The Impact of Lymphatic Filariasis Mass Drug Administration Scaling Down on Soil-Transmitted Helminth Control in School-Age Children

Present Situation and Expected Impact from 2016 to 2020

Citation: Mupfasoni D, Montresor A, Mikhailov A, King J (2016) The Impact of Lymphatic Filariasis Mass Drug Administration Scaling Down on Soil-Transmitted Helminth Control in School-Age Children. Present Situation and Expected Impact from 2016 to 2020. PLoS Negl Trop Dis 10(12): e0005202. doi:10.1371/journal.pntd.0005202
Published: December 19, 2016

Lymphatic filariasis (LF) and soil-transmitted-helminths (STH) are co-endemic in 58 countries which are mostly in Africa and Asia. Worldwide, 486 million school-age children are considered at risk of both diseases. In 2000, the World Health Organization (WHO) established the global programme to eliminate LF by 2020. Since then, the LF elimination programme has distributed ivermectin or diethylcarbamazine citrate (DEC) in combination with albendazole, thereby also treating STH. Consequently, many school-age children have been treated for STH through the LF programme.

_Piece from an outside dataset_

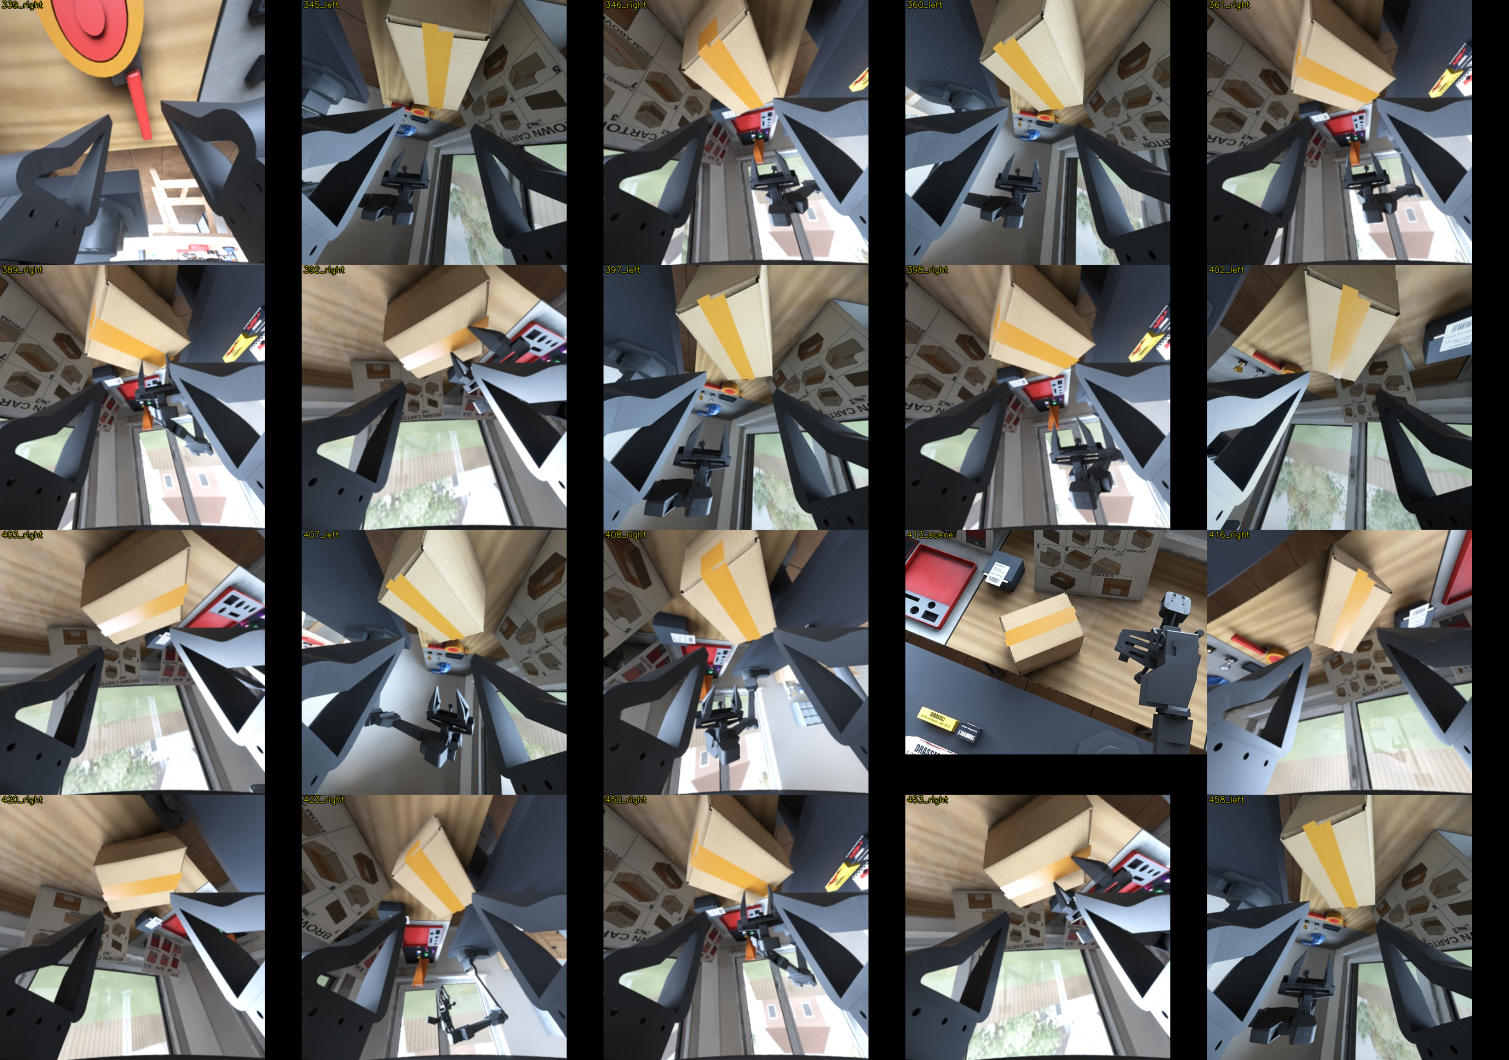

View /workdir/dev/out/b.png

As treatment targets towards the 2020 LF elimination goal are achieved, many countries are implementing the transmission assessment survey (TAS) and, if the LF prevalence is estimated to be less than 1%, scaling down mass drug administration (MDA). We analysed the 2014 data on preventive chemotherapy (PC) reported from LF STH co-endemic countries and projected the year and location of TAS expected to be conducted between 2016 and 2020 to assess the impact of this scaling down on STH PC. Eighty percent of all co-endemic countries that have already stopped LF MDA nationally were able to establish STH PC through schools. It is estimated that 14% of the total number of children presently covered by the LF programme is at risk of not continuing to receive PC for STH. In order to achieve and maintain the WHO 2020 goal for STH control, there is an urgent need to establish and reinforce school-based deworming programmes in countries scaling-down national LF elimination programmes.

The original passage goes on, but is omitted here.